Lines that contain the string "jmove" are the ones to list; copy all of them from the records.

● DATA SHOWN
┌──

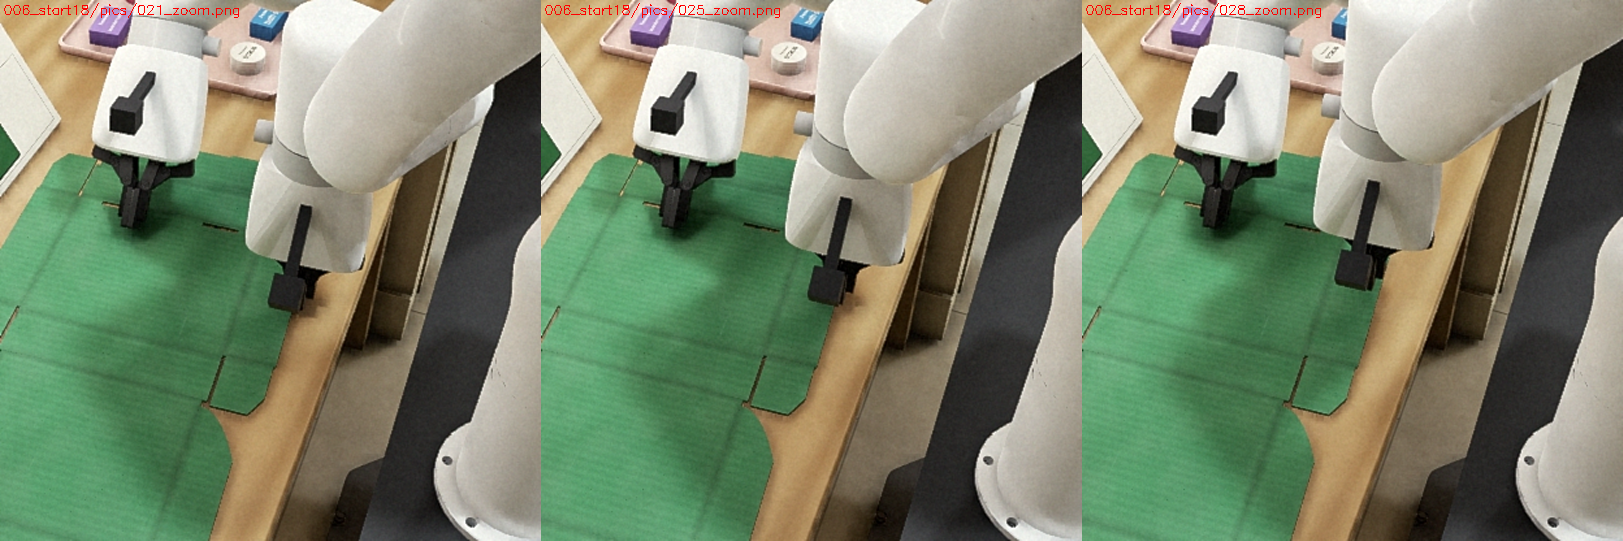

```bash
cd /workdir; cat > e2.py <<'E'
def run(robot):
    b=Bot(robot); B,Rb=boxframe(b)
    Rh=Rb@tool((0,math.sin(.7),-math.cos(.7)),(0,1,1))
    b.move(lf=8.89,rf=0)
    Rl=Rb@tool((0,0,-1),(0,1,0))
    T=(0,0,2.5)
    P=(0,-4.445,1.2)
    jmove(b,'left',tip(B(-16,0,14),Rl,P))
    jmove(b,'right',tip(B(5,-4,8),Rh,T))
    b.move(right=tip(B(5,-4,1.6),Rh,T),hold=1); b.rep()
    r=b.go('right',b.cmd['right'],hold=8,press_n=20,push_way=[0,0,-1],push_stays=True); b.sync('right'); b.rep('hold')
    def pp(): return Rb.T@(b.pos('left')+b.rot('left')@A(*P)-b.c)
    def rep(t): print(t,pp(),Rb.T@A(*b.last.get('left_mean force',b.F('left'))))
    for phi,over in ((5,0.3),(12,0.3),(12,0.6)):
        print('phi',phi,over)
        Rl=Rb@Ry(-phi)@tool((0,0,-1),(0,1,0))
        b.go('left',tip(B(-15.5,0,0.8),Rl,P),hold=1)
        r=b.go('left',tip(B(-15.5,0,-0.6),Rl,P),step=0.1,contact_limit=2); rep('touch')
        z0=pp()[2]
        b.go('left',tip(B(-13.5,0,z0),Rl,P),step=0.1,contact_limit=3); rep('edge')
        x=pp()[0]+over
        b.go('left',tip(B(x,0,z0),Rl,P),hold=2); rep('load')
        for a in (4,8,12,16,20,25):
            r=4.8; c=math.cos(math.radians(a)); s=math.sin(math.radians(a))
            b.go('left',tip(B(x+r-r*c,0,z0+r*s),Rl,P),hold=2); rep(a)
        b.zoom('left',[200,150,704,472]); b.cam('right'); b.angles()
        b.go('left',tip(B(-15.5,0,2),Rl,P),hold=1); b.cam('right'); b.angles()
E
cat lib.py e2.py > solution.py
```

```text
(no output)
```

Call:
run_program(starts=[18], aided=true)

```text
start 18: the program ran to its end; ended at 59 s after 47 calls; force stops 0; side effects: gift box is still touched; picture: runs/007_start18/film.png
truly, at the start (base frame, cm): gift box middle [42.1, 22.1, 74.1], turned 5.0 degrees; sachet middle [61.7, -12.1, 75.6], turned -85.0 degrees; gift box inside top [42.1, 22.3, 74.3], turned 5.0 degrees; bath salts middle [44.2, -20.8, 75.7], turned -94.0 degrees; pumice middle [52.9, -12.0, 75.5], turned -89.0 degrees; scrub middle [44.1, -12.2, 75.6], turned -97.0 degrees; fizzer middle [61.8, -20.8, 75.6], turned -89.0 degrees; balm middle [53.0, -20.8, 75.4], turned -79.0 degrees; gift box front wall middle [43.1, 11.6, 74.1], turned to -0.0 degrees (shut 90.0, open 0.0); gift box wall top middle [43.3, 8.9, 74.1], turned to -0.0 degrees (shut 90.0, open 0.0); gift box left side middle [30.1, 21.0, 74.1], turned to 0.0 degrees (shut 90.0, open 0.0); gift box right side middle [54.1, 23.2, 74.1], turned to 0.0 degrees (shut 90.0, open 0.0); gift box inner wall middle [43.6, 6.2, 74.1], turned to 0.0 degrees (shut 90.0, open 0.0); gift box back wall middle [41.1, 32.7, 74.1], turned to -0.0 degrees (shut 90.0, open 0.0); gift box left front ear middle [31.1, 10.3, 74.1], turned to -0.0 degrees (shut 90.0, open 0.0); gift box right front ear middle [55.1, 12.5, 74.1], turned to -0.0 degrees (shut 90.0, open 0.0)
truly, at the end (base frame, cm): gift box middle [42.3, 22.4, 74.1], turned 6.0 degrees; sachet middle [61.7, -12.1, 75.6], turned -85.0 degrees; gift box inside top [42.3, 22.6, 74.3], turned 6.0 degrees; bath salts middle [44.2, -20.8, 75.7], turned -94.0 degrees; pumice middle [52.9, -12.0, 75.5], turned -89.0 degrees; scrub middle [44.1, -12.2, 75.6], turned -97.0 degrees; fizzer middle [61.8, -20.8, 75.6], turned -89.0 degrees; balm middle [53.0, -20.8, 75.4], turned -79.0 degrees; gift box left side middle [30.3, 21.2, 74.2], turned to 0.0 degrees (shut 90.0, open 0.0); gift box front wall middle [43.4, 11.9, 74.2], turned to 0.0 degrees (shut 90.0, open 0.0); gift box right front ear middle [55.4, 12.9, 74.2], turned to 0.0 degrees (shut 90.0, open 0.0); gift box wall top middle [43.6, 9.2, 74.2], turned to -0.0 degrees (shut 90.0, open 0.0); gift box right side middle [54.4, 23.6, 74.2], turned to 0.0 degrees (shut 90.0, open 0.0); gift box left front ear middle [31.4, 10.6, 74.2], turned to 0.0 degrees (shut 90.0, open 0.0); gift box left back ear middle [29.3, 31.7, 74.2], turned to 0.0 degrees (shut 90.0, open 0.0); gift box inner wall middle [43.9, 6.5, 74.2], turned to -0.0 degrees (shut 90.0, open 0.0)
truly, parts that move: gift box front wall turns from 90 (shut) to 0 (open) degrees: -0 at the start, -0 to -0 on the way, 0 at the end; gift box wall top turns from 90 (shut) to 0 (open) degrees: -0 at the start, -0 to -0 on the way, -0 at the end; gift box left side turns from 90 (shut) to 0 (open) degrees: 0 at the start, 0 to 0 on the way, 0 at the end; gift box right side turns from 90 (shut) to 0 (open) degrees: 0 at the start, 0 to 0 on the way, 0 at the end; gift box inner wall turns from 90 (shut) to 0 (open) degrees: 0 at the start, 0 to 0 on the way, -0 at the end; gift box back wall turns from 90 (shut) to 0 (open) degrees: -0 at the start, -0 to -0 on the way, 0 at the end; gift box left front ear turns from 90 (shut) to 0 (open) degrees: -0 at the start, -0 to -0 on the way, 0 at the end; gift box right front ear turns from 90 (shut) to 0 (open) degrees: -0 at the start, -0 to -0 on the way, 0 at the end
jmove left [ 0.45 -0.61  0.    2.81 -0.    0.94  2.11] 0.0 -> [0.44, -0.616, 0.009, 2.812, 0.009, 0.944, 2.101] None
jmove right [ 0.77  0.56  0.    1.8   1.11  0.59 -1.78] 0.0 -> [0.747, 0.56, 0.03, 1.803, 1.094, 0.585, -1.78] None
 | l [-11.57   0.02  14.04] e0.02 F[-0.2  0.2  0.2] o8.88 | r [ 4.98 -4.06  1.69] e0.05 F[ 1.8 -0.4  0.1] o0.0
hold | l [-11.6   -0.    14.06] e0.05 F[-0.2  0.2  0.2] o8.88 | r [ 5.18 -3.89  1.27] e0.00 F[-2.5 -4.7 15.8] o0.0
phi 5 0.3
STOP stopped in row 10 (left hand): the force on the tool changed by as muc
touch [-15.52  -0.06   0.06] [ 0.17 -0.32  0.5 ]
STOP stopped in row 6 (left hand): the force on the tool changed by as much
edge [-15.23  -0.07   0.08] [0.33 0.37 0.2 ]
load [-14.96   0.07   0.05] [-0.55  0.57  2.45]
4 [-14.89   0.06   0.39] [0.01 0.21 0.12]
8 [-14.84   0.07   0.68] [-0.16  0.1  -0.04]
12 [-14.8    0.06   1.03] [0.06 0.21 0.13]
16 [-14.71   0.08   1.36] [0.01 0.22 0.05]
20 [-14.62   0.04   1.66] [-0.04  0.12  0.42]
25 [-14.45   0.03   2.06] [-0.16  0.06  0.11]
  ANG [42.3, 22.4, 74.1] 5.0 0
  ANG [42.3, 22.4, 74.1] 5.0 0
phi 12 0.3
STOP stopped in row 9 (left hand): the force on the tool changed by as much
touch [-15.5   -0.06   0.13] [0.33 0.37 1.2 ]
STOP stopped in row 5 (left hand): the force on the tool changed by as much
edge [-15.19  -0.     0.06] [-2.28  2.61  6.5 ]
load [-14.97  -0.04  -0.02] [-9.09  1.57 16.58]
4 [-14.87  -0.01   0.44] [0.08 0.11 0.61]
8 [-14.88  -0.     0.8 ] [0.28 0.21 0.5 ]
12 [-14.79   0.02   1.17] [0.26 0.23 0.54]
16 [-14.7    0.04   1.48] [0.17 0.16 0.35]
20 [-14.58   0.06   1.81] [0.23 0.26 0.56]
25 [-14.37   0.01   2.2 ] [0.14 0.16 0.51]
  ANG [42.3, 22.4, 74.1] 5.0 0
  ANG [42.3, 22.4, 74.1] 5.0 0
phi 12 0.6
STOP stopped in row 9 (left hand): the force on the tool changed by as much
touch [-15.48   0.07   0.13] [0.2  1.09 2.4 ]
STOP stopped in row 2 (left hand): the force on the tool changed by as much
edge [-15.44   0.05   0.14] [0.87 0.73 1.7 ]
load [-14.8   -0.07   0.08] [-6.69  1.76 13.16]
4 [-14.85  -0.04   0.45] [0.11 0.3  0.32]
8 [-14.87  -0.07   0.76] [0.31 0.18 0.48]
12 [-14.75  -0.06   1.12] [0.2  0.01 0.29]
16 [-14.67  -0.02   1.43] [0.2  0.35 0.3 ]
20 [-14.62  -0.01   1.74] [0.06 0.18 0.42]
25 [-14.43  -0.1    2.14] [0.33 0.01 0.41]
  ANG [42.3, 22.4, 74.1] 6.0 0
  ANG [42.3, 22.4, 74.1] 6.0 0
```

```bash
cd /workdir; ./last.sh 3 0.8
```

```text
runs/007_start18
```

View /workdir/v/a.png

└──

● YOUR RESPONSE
    jmove(b,'left',tip(B(-16,0,14),Rl,P))
    jmove(b,'right',tip(B(5,-4,8),Rh,T))
jmove left [ 0.45 -0.61  0.    2.81 -0.    0.94  2.11] 0.0 -> [0.44, -0.616, 0.009, 2.812, 0.009, 0.944, 2.101] None
jmove right [ 0.77  0.56  0.    1.8   1.11  0.59 -1.78] 0.0 -> [0.747, 0.56, 0.03, 1.803, 1.094, 0.585, -1.78] None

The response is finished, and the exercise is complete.